Todo estaba oscuro. Sentía la luz muy cerca, pero no podía verla. A mi alrededor solo había oscuridad.

El monstruo se debatió. No permití que escapara. Me odiaba, eso lo sabía. Lo había sabido desde la primera vez que lo miré a los ojos. Había visto un odio más profundo que el tiempo. Y todavía perduraba. Y, probablemente, perduraría por el resto de la eternidad.

Volvió a debatirse, pero en esa ocasión lo hizo con una fuerza inesperada.

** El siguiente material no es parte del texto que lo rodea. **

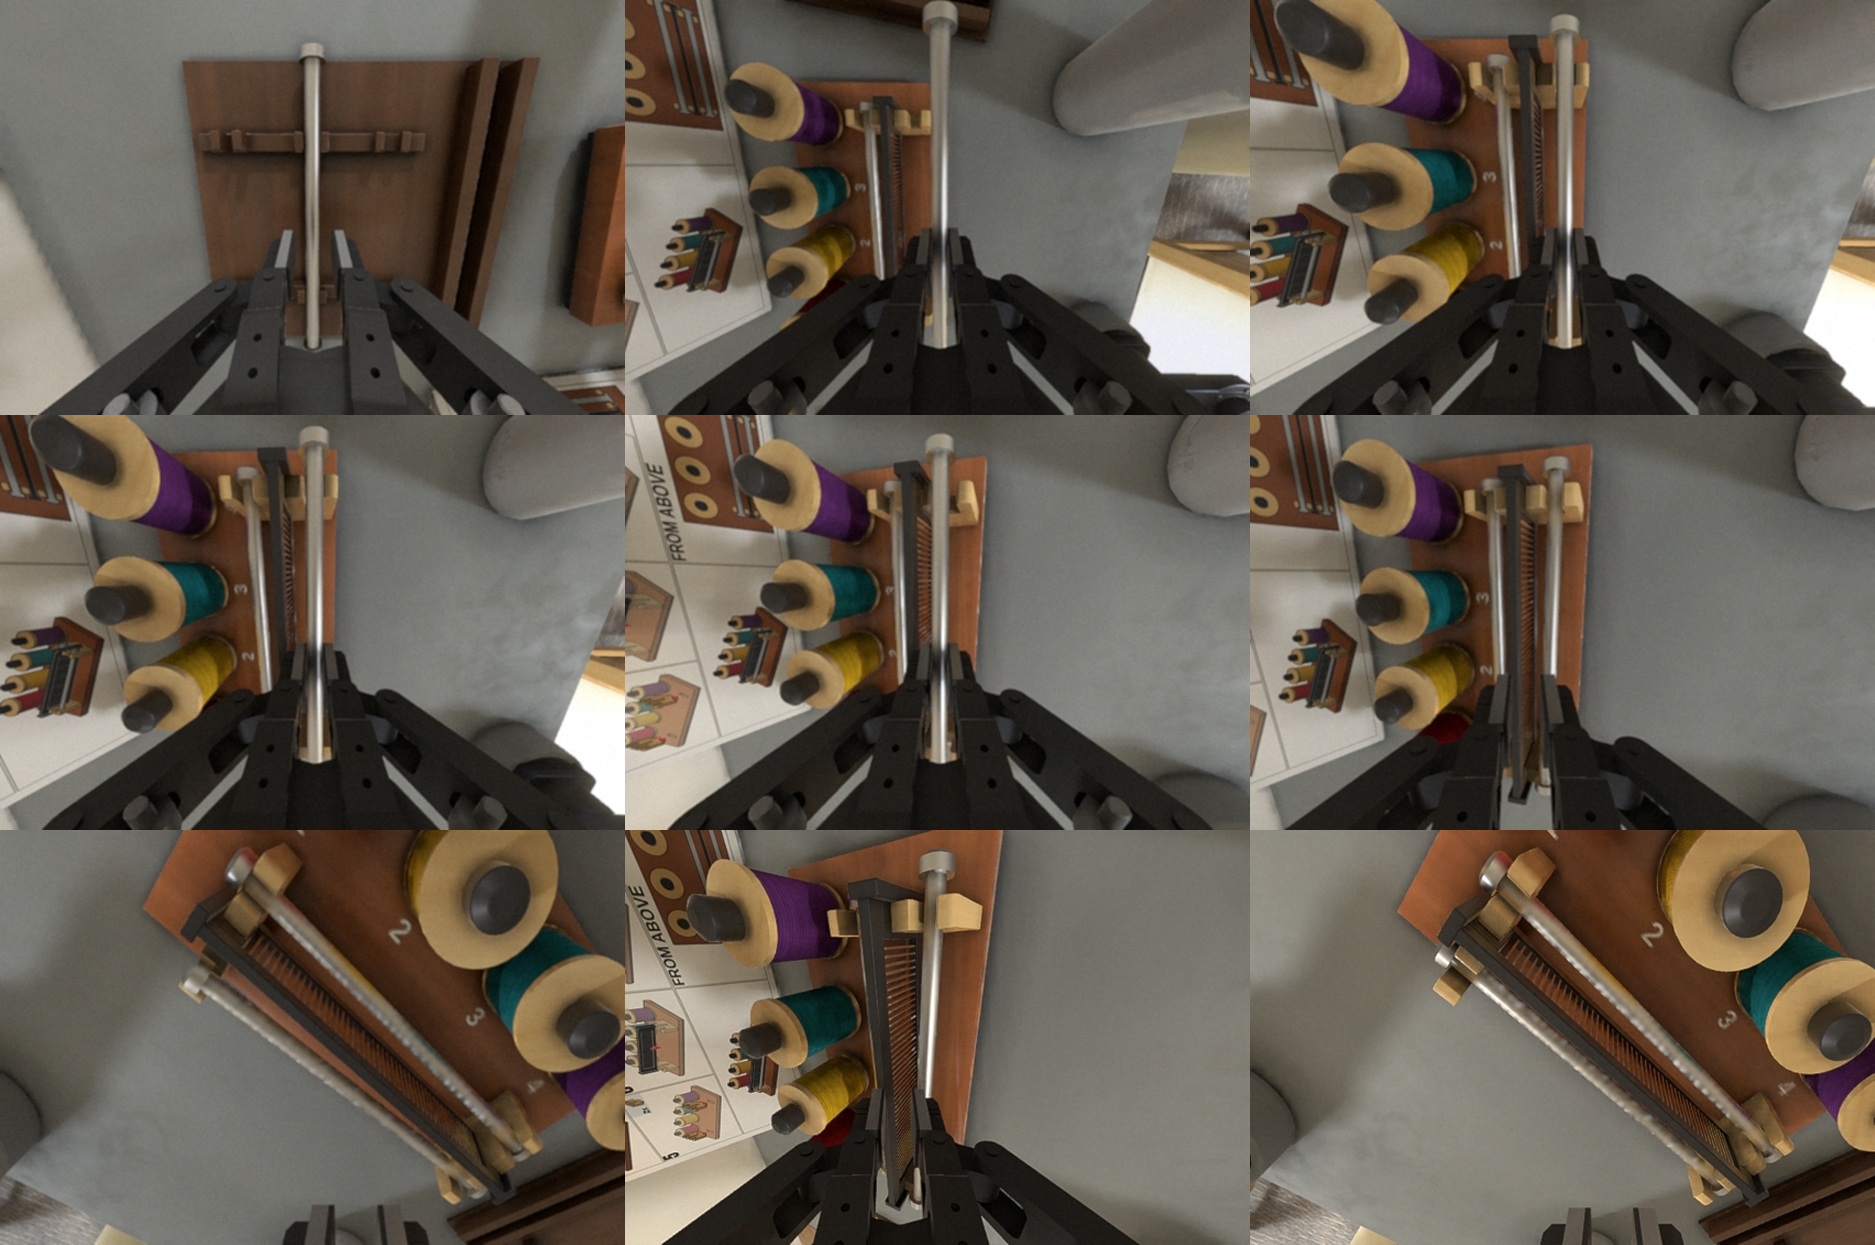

Intenté contenerlo de nuevo; sin embargo, mi poder no era suficiente. Nunca había sido suficiente. Desde el principio había sabido que estaba condenado a agotarse. Y había tratado de prepararme para el momento en que no respondiera a mis súplicas, y aun así no vi ninguna escapatoria.

El sello se rompió tras un corto forcejeo. Dolía. Sentía la malicia a mi alrededor, quemándome, y no había nada para protegerme.

El monstruo rugió, y el sonido retumbó en mis oídos. De pronto, estaba fuera. En Hyrule. Sobre la hierba. Y el cielo era rojo, rojo como la malicia que se extendía por la tierra, engulléndolo todo a su paso. Los tentáculos brotaban del suelo, y solo podía observar como se acercaban más y más, hasta que no tuve escapatoria.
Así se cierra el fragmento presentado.